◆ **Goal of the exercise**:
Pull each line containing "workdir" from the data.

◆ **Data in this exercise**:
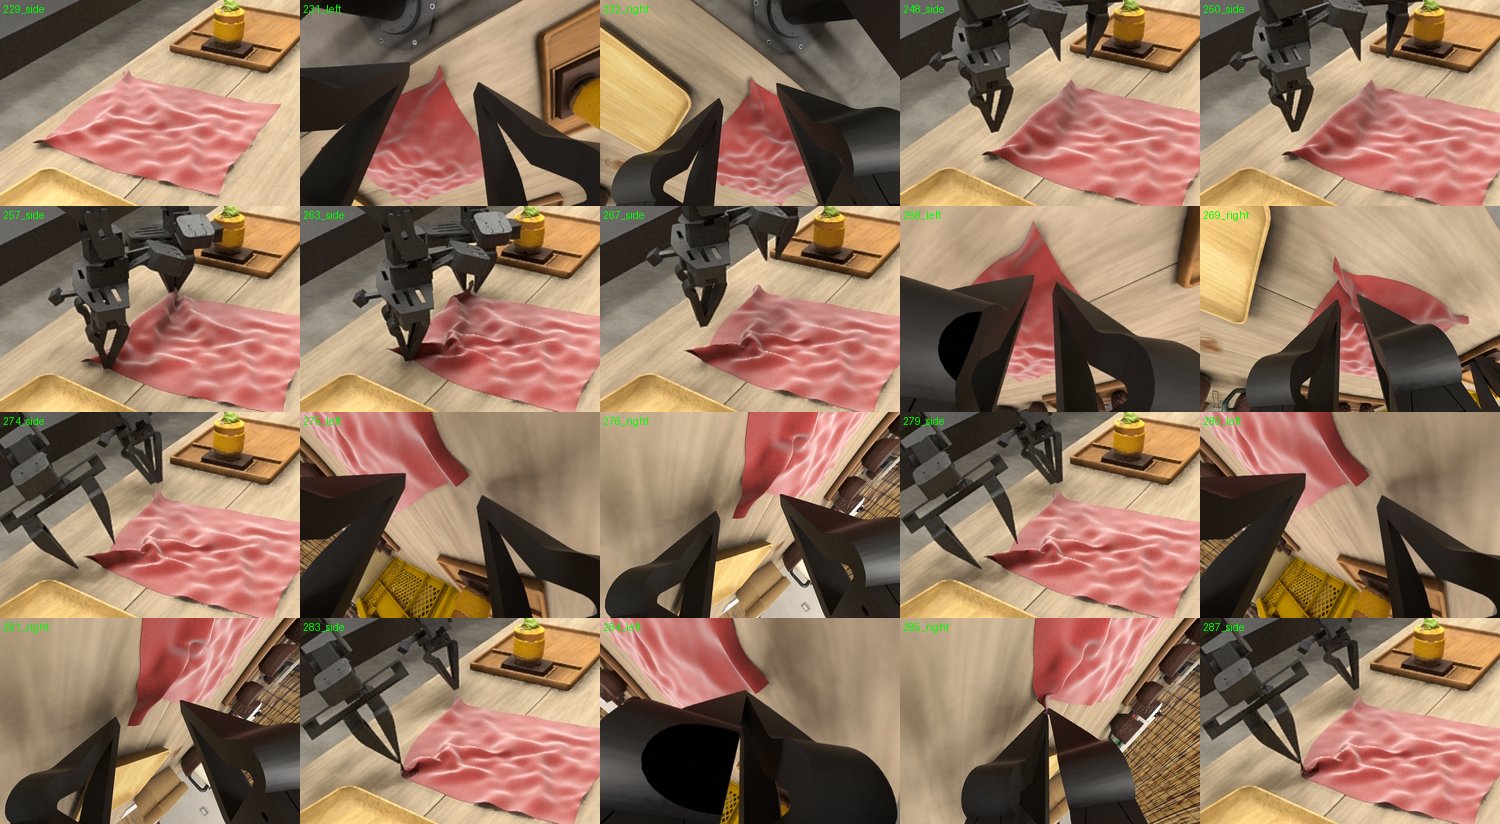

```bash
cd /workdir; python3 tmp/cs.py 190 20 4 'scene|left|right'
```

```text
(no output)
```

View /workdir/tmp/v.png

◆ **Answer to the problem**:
cd /workdir; python3 tmp/cs.py 190 20 4 'scene|left|right'
View /workdir/tmp/v.png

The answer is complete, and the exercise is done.